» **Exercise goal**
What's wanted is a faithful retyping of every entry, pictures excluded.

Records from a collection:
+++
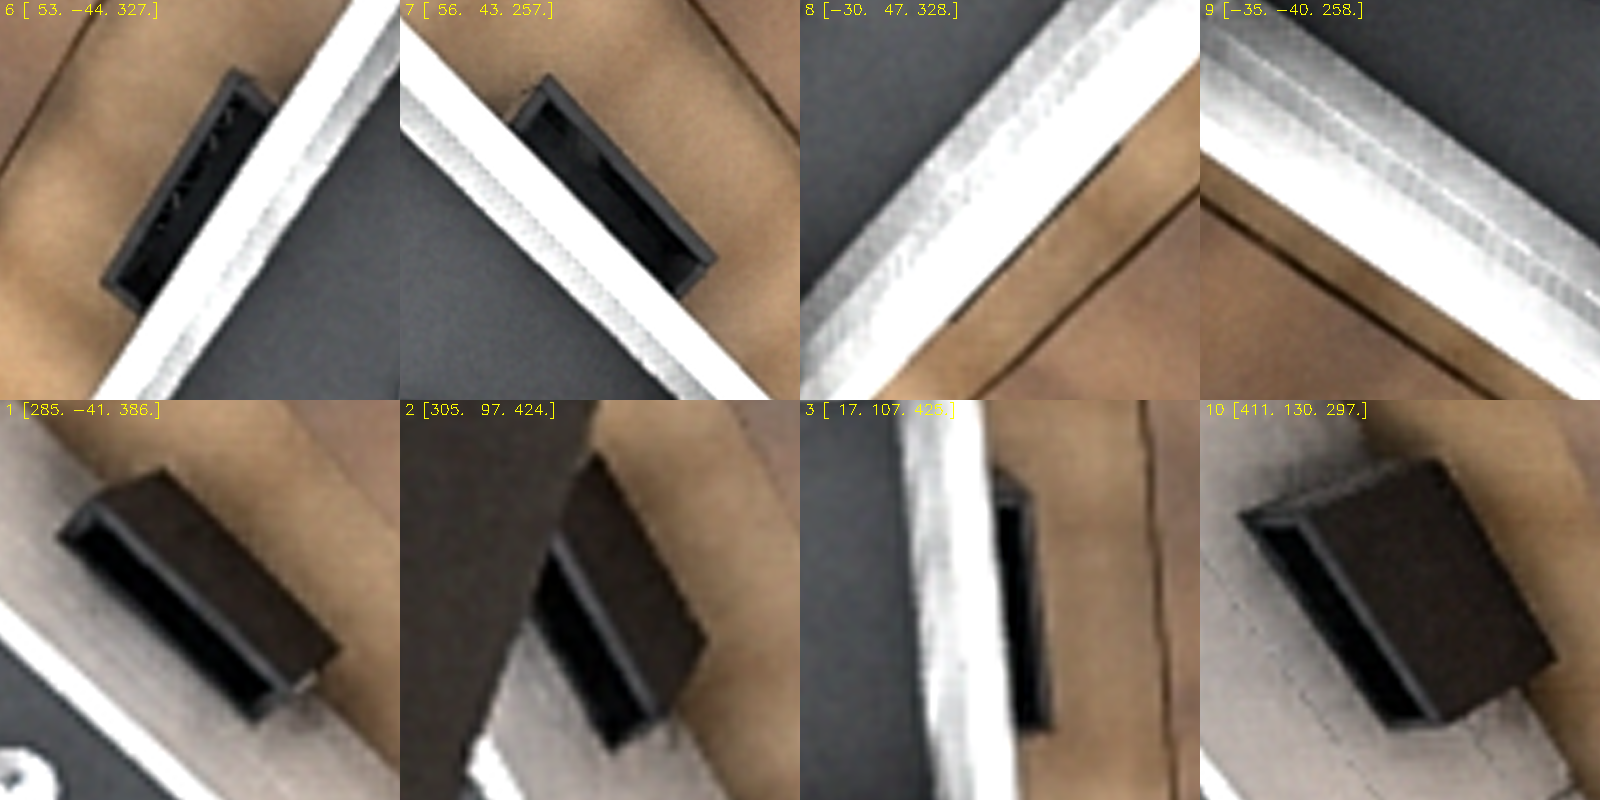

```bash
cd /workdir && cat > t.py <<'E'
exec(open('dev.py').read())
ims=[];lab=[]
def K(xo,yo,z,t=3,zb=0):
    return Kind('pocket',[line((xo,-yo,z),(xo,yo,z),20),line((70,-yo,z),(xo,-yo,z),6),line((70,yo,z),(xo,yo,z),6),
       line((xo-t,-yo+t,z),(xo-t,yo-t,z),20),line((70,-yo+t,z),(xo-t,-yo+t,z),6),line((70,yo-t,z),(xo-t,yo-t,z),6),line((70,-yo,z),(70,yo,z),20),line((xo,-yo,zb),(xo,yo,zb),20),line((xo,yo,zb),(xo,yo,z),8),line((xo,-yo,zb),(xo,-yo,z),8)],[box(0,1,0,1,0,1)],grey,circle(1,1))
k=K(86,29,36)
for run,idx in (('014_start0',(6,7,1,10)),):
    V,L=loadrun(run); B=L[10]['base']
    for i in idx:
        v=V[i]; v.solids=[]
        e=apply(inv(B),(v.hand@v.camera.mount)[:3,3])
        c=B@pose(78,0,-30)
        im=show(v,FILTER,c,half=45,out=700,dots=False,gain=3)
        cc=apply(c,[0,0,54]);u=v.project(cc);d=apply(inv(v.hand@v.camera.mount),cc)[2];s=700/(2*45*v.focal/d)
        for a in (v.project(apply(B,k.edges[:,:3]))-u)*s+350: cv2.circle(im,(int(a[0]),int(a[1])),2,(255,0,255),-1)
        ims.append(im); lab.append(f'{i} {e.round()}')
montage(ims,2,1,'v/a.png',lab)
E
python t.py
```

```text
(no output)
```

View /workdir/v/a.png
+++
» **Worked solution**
```bash
cd /workdir && cat > t.py <<'E'
exec(open('dev.py').read())
ims=[];lab=[]
def K(xo,yo,z,t=3,zb=0):
    return Kind('pocket',[line((xo,-yo,z),(xo,yo,z),20),line((70,-yo,z),(xo,-yo,z),6),line((70,yo,z),(xo,yo,z),6),
       line((xo-t,-yo+t,z),(xo-t,yo-t,z),20),line((70,-yo+t,z),(xo-t,-yo+t,z),6),line((70,yo-t,z),(xo-t,yo-t,z),6),line((70,-yo,z),(70,yo,z),20),line((xo,-yo,zb),(xo,yo,zb),20),line((xo,yo,zb),(xo,yo,z),8),line((xo,-yo,zb),(xo,-yo,z),8)],[box(0,1,0,1,0,1)],grey,circle(1,1))
k=K(86,29,36)
for run,idx in (('014_start0',(6,7,1,10)),):
    V,L=loadrun(run); B=L[10]['base']
    for i in idx:
        v=V[i]; v.solids=[]
        e=apply(inv(B),(v.hand@v.camera.mount)[:3,3])
        c=B@pose(78,0,-30)
        im=show(v,FILTER,c,half=45,out=700,dots=False,gain=3)
        cc=apply(c,[0,0,54]);u=v.project(cc);d=apply(inv(v.hand@v.camera.mount),cc)[2];s=700/(2*45*v.focal/d)
        for a in (v.project(apply(B,k.edges[:,:3]))-u)*s+350: cv2.circle(im,(int(a[0]),int(a[1])),2,(255,0,255),-1)
        ims.append(im); lab.append(f'{i} {e.round()}')
montage(ims,2,1,'v/a.png',lab)
E
python t.py
```

```text
(no output)
```

View /workdir/v/a.png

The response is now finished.